Say $\Omega\subset\mathbb{R}^3$ is a bounded, connected domain with smooth boundary. Consider the initial-boundary value problem \begin{align} \partial_t u&=\Delta u \text{ for } x\in\Omega, t>0\\ u(t,x)_{|\partial\Omega}&=\gamma(x)>0\\ u(0,x)&=g\in C^\infty(\bar\Omega), g\ge 0 \end{align} I will also go ahead and assume that $g_{|\partial\Omega}=\gamma(x)$. Then the problem has a unique solution $u$ and due to the maximum principle, we know that \begin{align} \inf g\le u(x,t)\le \sup g \quad (MP) \end{align} for all $x\in\bar\Omega$ and $t\ge 0$. However, we know from an energy method argument that in fact, if $u^*$ is the unique harmonic function that satisfies $u^*_{|\partial\Omega}=\gamma(x)$, then \begin{align} \|u(t)-u^*\|_{L^2(\Omega)}\to 0 \end{align} exponentially in time. In fact, by bootstrapping to obtain bounds on higher derivatives of $u$, we can obtain \begin{align} \|u(t)-u^*\|_{L^\infty}\to 0\quad (*) \end{align} Then an immediate consequence of the fact that $u^*$ satisfies (because $u^*$ is harmonic) \begin{align} \inf \gamma\le u^*\le \sup \gamma \end{align} is that for any $\delta>0$, we can choose $T=T(\delta)$ so that for all $t\ge T$ we have \begin{align} \inf \gamma-\delta\le u(t,x)\le \sup \gamma+\delta \quad(**) \end{align} Of course, the above is trivially true (due to (MP)) if $[\inf g,\sup g]=[\inf\gamma,\sup\gamma]$, so let's think of initial conditions such that $\sup g>\sup\gamma$ and/or $\inf g<\inf\gamma$. Now my question is the following: is there a way to obtain the conclusion (**) without appealing to $L^p$/Sobolev bounds on higher derivatives?
To elaborate, through energy methods, we can obtain for example $\|u(t)-u^*\|_{H^2(\Omega)}\to 0$, from which (*) follows, due to $H^2(\Omega)\subset L^\infty(\Omega)$.
I suppose the question is motivated by the fact that a rather simple maximum principle gives the bounds (MP), but more machinery seems to be needed to prove (**), and it feels slightly overkill. So wondering if it doesn't have to be that way.

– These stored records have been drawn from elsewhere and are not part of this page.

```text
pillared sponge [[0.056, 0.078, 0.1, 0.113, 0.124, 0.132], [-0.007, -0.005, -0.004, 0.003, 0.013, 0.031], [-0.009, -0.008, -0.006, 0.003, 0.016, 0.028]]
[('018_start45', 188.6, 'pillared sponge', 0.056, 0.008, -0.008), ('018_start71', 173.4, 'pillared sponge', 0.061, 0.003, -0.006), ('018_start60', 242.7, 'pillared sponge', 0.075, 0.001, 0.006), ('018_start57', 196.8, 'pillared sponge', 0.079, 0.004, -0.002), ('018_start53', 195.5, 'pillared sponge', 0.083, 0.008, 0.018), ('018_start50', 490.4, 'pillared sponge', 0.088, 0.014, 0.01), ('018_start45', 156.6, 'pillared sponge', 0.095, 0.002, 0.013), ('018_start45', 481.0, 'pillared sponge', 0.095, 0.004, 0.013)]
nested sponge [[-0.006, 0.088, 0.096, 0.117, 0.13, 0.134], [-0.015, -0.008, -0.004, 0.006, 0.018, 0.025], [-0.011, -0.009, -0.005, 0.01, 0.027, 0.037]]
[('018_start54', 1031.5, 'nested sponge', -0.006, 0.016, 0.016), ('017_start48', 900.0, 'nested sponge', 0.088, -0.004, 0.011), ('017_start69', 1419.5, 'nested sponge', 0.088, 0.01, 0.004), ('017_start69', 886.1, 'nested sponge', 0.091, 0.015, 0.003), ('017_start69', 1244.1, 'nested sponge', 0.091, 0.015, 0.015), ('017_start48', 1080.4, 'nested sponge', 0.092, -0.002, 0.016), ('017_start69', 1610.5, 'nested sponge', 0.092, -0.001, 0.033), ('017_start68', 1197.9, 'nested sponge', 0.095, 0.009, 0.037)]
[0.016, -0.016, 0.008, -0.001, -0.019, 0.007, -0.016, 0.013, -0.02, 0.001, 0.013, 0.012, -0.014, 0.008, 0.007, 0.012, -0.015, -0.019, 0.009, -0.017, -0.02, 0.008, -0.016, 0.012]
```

I was thinking, an application of Harnack's inequality (or the strong max principle) implies that if $\sup g> \sup \gamma$, then the quantity $M(t)=\sup_x u(t,x)$ must be strictly decreasing until for some $t^*$ we have $M(t^*)=\sup\gamma$, at which point we have $M(t)=\sup\gamma$ for all $t\ge t^*$ (of course, in general, such $t^*$ probably doesn't even need to exist). However the fact that $M(t)$ strictly decreases does not imply that $M(T)\le\sup\gamma+\delta$ for some $T$ large enough, as, for example $M(t)$ might be asymptotically bounded below by $\sup\gamma+2\delta$ while still strictly decreasing. Of course, we know from the energy method argument that this is not the case. But...any "simpler" way to see it?